Consulting group Financial Insights predicts that 2007 will be the year health savings accounts (HSAs) take off. In a July report, the Framingham, Mass.-based firm is projecting an almost 10-fold surge in assets in HSAs by 2010, to $48 billion from $5.1 billion last year. But it is taking a confluence of high-profile endorsements and sophisticated new payment and settlement tools to make it happen.

HSAs let consumers, enrolled in high-deductible health plans, set aside pre-tax dollars for future medical, retirement or long-term care expenses. The HSA account holder can invest these funds in a range of choices, and then use them for qualified expenses. The funds roll over from year to year and you can take them with you when you change jobs. The premise is that HSAs give consumers control over their own healthcare management and spending.

For companies, HSAs represent potential cost savings. Premiums for HSA insurance offerings are as much as one-third lower than comparable preferred provider option (PPO) and non-HSA, high-deductible plans, according to a survey by consulting company Information Strategies Inc. But, despite these pluses, adoption to date has been slow.

Two factors are working together to give HSAs a boost. First, financial services companies that maintain HSAs are partnering up with credit card providers to offer debit cards exclusively for HSA transactions, notes Dana Gould, Financial Insights senior research analyst for payments and author of the Financial Insights report. “The HSA card is intended to replace cash and checks at the point of service delivery as a prelude to a more sophisticated system of processing and paying claims,” he says.

A more sophisticated system has been needed to simplify what is now a time-consuming, paper-intensive recordkeeping process. New debit card technology lets providers transmit and receive claims data–in real time–without having to go through a claims clearinghouse. Doctors get their payment immediately, and companies don't have to maintain file cabinets full of receipts and settlement information.
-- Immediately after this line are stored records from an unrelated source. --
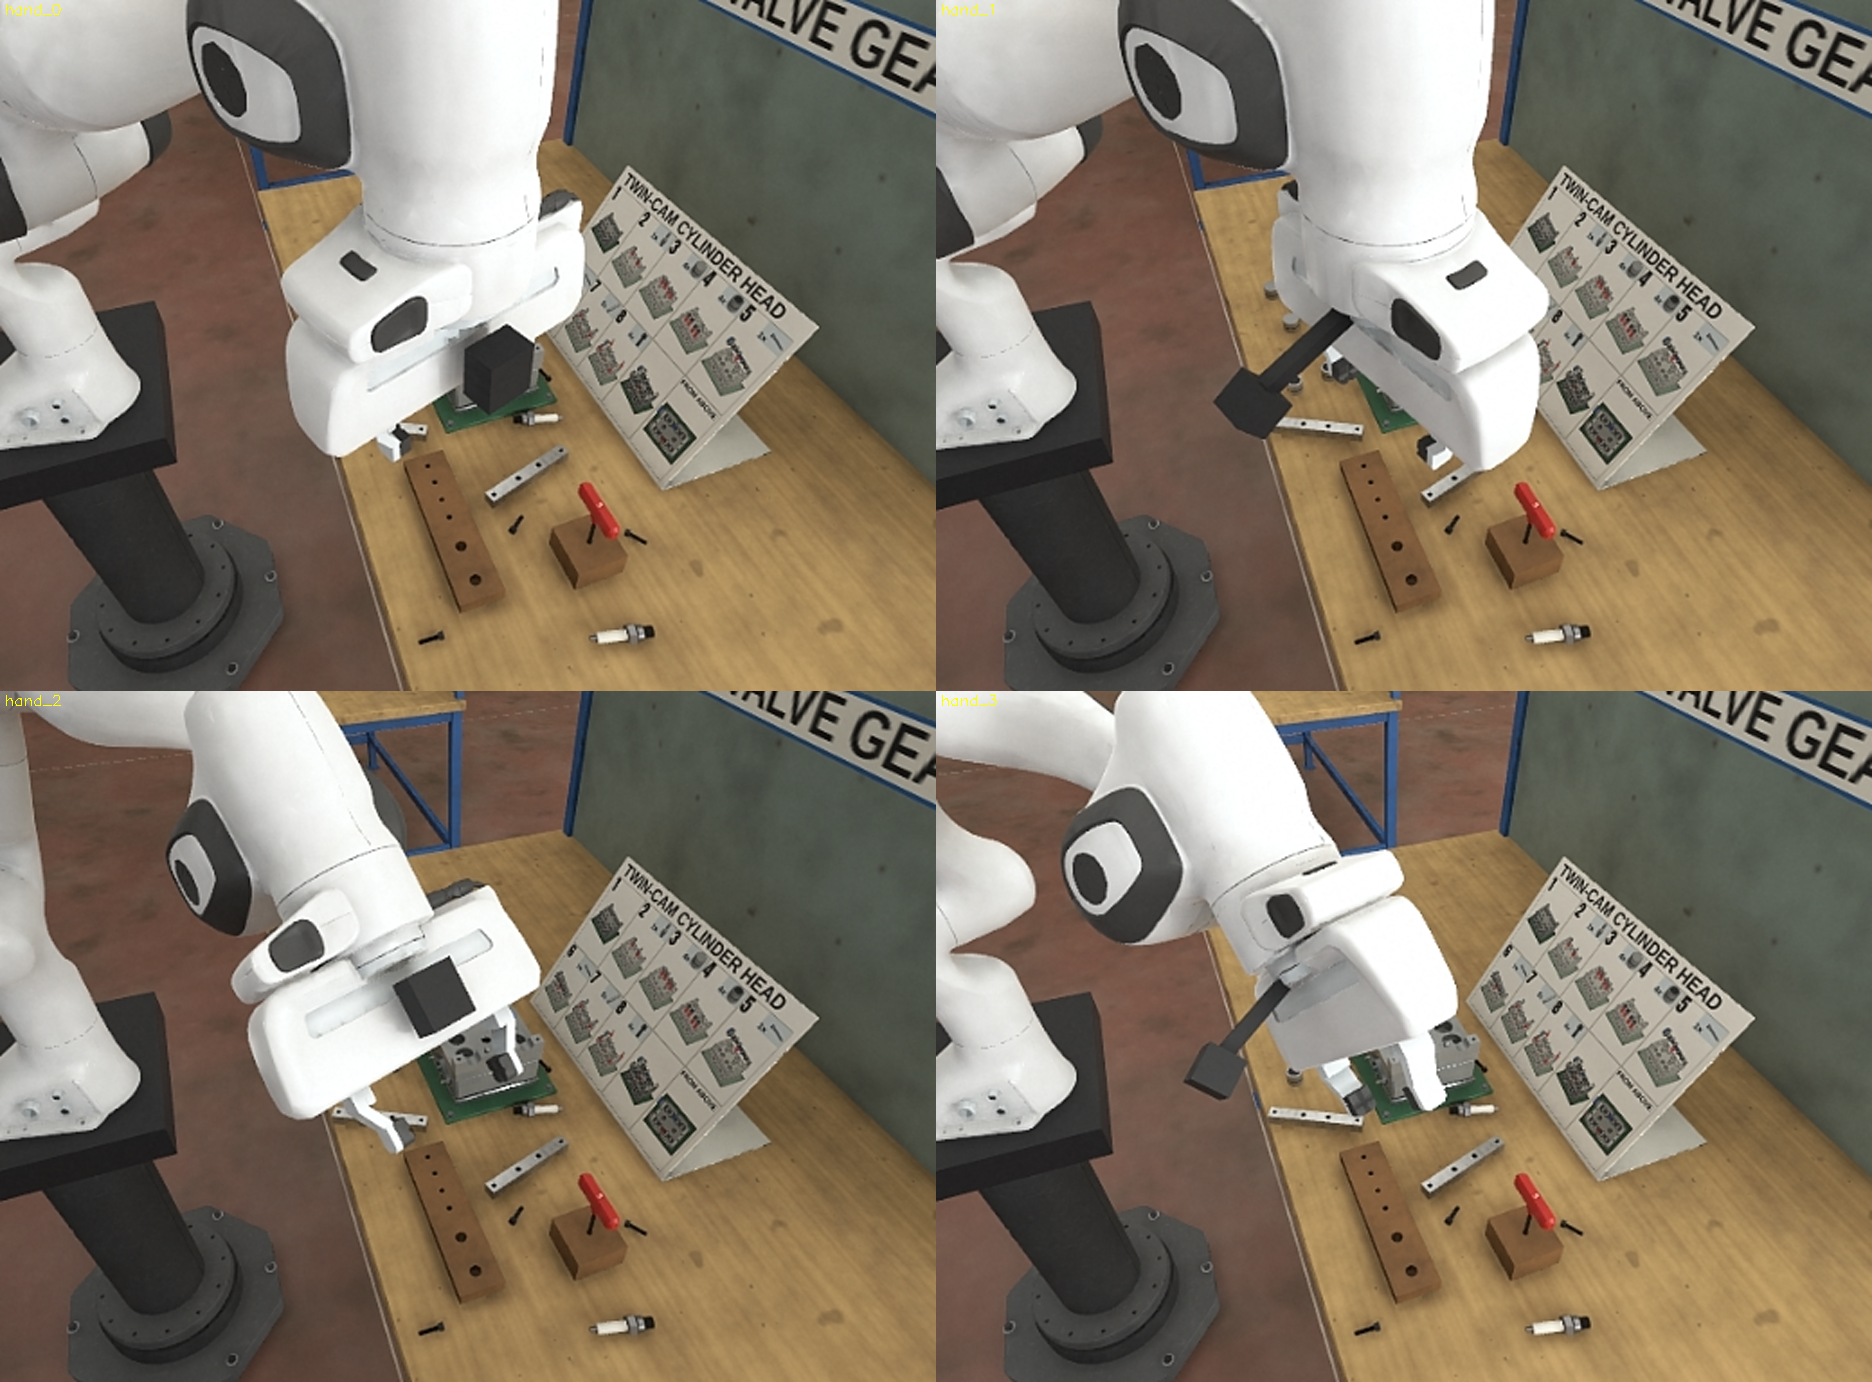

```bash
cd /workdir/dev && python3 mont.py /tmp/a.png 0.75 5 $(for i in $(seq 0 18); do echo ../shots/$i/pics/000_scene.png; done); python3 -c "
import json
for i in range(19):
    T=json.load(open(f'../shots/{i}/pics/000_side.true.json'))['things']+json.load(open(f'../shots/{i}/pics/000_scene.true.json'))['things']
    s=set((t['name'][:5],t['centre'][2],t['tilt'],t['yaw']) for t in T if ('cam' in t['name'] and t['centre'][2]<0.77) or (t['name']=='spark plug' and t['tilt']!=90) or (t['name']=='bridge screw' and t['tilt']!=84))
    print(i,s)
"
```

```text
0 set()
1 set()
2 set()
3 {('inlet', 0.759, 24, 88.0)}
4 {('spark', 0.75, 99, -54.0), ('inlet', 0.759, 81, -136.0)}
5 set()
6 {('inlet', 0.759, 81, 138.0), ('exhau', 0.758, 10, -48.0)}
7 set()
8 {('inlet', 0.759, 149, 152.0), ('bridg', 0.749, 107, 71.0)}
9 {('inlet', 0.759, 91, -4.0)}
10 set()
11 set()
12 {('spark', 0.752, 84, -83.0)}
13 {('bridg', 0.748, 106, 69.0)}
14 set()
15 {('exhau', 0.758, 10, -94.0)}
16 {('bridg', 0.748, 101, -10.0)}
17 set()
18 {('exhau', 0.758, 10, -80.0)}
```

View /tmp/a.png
At the same time, HSAs are also winning endorsements from powerful employers and insurance industry representatives. The nation's largest employer, Wal-Mart Stores Inc., likes the idea so much it is not only offering an HSA option to all its 1.3 million full- and part-time employees, but it has recently doubled the dollar amount of its contributions to employee accounts.

The family of Blue Shield and Blue Cross benefit providers also intends to reach out to all its 100 million members in 50 states in coming years with HSA options. The Blues have even launched a bank to handle healthcare-related finance operations.

To date, as many as 1,200 financial institutions–mostly banks and insurers–have been established to maintain HSA accounts for consumers. But this year alone, Gould says, that number should double. “It's an idea whose time has come,” says Gould.